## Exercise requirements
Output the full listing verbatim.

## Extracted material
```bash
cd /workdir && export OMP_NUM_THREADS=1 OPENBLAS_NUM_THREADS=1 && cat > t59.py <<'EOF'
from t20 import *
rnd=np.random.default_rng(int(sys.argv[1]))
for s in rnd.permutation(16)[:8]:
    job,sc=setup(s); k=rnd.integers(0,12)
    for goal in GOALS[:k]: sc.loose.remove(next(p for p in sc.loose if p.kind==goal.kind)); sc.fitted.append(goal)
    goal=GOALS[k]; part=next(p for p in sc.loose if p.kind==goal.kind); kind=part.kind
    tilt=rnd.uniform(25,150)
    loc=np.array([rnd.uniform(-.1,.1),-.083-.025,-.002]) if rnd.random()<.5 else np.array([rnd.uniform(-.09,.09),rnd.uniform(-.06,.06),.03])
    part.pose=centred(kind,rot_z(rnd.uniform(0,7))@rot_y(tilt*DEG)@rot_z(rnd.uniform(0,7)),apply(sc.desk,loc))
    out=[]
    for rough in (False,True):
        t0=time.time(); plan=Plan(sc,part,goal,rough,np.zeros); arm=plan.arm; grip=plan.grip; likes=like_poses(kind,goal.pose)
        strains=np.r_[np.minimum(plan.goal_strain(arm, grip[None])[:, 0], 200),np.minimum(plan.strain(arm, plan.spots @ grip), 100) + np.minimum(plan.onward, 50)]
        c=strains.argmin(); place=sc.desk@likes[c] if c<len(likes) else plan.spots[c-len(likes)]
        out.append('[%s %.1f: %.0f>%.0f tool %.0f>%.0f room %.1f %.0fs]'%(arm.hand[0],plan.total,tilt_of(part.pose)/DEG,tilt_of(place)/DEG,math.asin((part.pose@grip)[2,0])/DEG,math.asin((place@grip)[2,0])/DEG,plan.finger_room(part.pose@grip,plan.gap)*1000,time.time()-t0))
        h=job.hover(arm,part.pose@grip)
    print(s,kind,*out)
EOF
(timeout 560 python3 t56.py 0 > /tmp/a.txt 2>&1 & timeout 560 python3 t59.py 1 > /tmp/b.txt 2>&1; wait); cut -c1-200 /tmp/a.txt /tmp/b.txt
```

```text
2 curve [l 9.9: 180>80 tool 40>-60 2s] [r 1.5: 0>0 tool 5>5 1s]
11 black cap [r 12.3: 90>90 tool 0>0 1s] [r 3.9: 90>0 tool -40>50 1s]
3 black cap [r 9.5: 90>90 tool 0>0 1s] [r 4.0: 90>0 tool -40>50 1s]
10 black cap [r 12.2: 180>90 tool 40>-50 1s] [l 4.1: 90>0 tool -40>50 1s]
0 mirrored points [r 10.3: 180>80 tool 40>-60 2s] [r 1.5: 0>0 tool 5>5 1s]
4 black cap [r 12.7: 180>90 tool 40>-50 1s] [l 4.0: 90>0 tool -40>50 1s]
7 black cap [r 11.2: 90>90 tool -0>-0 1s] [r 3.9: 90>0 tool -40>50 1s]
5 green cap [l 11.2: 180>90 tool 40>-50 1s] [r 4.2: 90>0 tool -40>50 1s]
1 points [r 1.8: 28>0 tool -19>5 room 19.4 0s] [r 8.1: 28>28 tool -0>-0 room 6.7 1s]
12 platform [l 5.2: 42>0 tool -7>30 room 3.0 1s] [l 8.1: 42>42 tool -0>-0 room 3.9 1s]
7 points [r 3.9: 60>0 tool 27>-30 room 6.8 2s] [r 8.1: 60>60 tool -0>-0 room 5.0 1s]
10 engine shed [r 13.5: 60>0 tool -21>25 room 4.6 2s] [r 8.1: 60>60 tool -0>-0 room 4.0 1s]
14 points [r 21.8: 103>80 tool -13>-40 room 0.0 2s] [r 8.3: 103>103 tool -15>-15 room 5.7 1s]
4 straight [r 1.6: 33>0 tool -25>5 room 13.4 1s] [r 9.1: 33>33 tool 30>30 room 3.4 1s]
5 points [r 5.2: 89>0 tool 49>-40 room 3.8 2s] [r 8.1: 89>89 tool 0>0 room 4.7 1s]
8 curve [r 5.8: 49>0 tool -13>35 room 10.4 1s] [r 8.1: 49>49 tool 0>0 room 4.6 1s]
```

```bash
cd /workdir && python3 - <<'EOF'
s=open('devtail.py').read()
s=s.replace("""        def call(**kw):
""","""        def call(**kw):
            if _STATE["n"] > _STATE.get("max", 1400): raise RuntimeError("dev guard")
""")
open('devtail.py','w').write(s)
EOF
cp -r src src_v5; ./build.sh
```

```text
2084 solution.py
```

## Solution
```bash
cd /workdir && export OMP_NUM_THREADS=1 OPENBLAS_NUM_THREADS=1 && cat > t59.py <<'EOF'
from t20 import *
rnd=np.random.default_rng(int(sys.argv[1]))
for s in rnd.permutation(16)[:8]:
    job,sc=setup(s); k=rnd.integers(0,12)
    for goal in GOALS[:k]: sc.loose.remove(next(p for p in sc.loose if p.kind==goal.kind)); sc.fitted.append(goal)
    goal=GOALS[k]; part=next(p for p in sc.loose if p.kind==goal.kind); kind=part.kind
    tilt=rnd.uniform(25,150)
    loc=np.array([rnd.uniform(-.1,.1),-.083-.025,-.002]) if rnd.random()<.5 else np.array([rnd.uniform(-.09,.09),rnd.uniform(-.06,.06),.03])
    part.pose=centred(kind,rot_z(rnd.uniform(0,7))@rot_y(tilt*DEG)@rot_z(rnd.uniform(0,7)),apply(sc.desk,loc))
    out=[]
    for rough in (False,True):
        t0=time.time(); plan=Plan(sc,part,goal,rough,np.zeros); arm=plan.arm; grip=plan.grip; likes=like_poses(kind,goal.pose)
        strains=np.r_[np.minimum(plan.goal_strain(arm, grip[None])[:, 0], 200),np.minimum(plan.strain(arm, plan.spots @ grip), 100) + np.minimum(plan.onward, 50)]
        c=strains.argmin(); place=sc.desk@likes[c] if c<len(likes) else plan.spots[c-len(likes)]
        out.append('[%s %.1f: %.0f>%.0f tool %.0f>%.0f room %.1f %.0fs]'%(arm.hand[0],plan.total,tilt_of(part.pose)/DEG,tilt_of(place)/DEG,math.asin((part.pose@grip)[2,0])/DEG,math.asin((place@grip)[2,0])/DEG,plan.finger_room(part.pose@grip,plan.gap)*1000,time.time()-t0))
        h=job.hover(arm,part.pose@grip)
    print(s,kind,*out)
EOF
(timeout 560 python3 t56.py 0 > /tmp/a.txt 2>&1 & timeout 560 python3 t59.py 1 > /tmp/b.txt 2>&1; wait); cut -c1-200 /tmp/a.txt /tmp/b.txt
```

```text
2 curve [l 9.9: 180>80 tool 40>-60 2s] [r 1.5: 0>0 tool 5>5 1s]
11 black cap [r 12.3: 90>90 tool 0>0 1s] [r 3.9: 90>0 tool -40>50 1s]
3 black cap [r 9.5: 90>90 tool 0>0 1s] [r 4.0: 90>0 tool -40>50 1s]
10 black cap [r 12.2: 180>90 tool 40>-50 1s] [l 4.1: 90>0 tool -40>50 1s]
0 mirrored points [r 10.3: 180>80 tool 40>-60 2s] [r 1.5: 0>0 tool 5>5 1s]
4 black cap [r 12.7: 180>90 tool 40>-50 1s] [l 4.0: 90>0 tool -40>50 1s]
7 black cap [r 11.2: 90>90 tool -0>-0 1s] [r 3.9: 90>0 tool -40>50 1s]
5 green cap [l 11.2: 180>90 tool 40>-50 1s] [r 4.2: 90>0 tool -40>50 1s]
1 points [r 1.8: 28>0 tool -19>5 room 19.4 0s] [r 8.1: 28>28 tool -0>-0 room 6.7 1s]
12 platform [l 5.2: 42>0 tool -7>30 room 3.0 1s] [l 8.1: 42>42 tool -0>-0 room 3.9 1s]
7 points [r 3.9: 60>0 tool 27>-30 room 6.8 2s] [r 8.1: 60>60 tool -0>-0 room 5.0 1s]
10 engine shed [r 13.5: 60>0 tool -21>25 room 4.6 2s] [r 8.1: 60>60 tool -0>-0 room 4.0 1s]
14 points [r 21.8: 103>80 tool -13>-40 room 0.0 2s] [r 8.3: 103>103 tool -15>-15 room 5.7 1s]
4 straight [r 1.6: 33>0 tool -25>5 room 13.4 1s] [r 9.1: 33>33 tool 30>30 room 3.4 1s]
5 points [r 5.2: 89>0 tool 49>-40 room 3.8 2s] [r 8.1: 89>89 tool 0>0 room 4.7 1s]
8 curve [r 5.8: 49>0 tool -13>35 room 10.4 1s] [r 8.1: 49>49 tool 0>0 room 4.6 1s]
```

```bash
cd /workdir && python3 - <<'EOF'
s=open('devtail.py').read()
s=s.replace("""        def call(**kw):
""","""        def call(**kw):
            if _STATE["n"] > _STATE.get("max", 1400): raise RuntimeError("dev guard")
""")
open('devtail.py','w').write(s)
EOF
cp -r src src_v5; ./build.sh
```

```text
2084 solution.py
```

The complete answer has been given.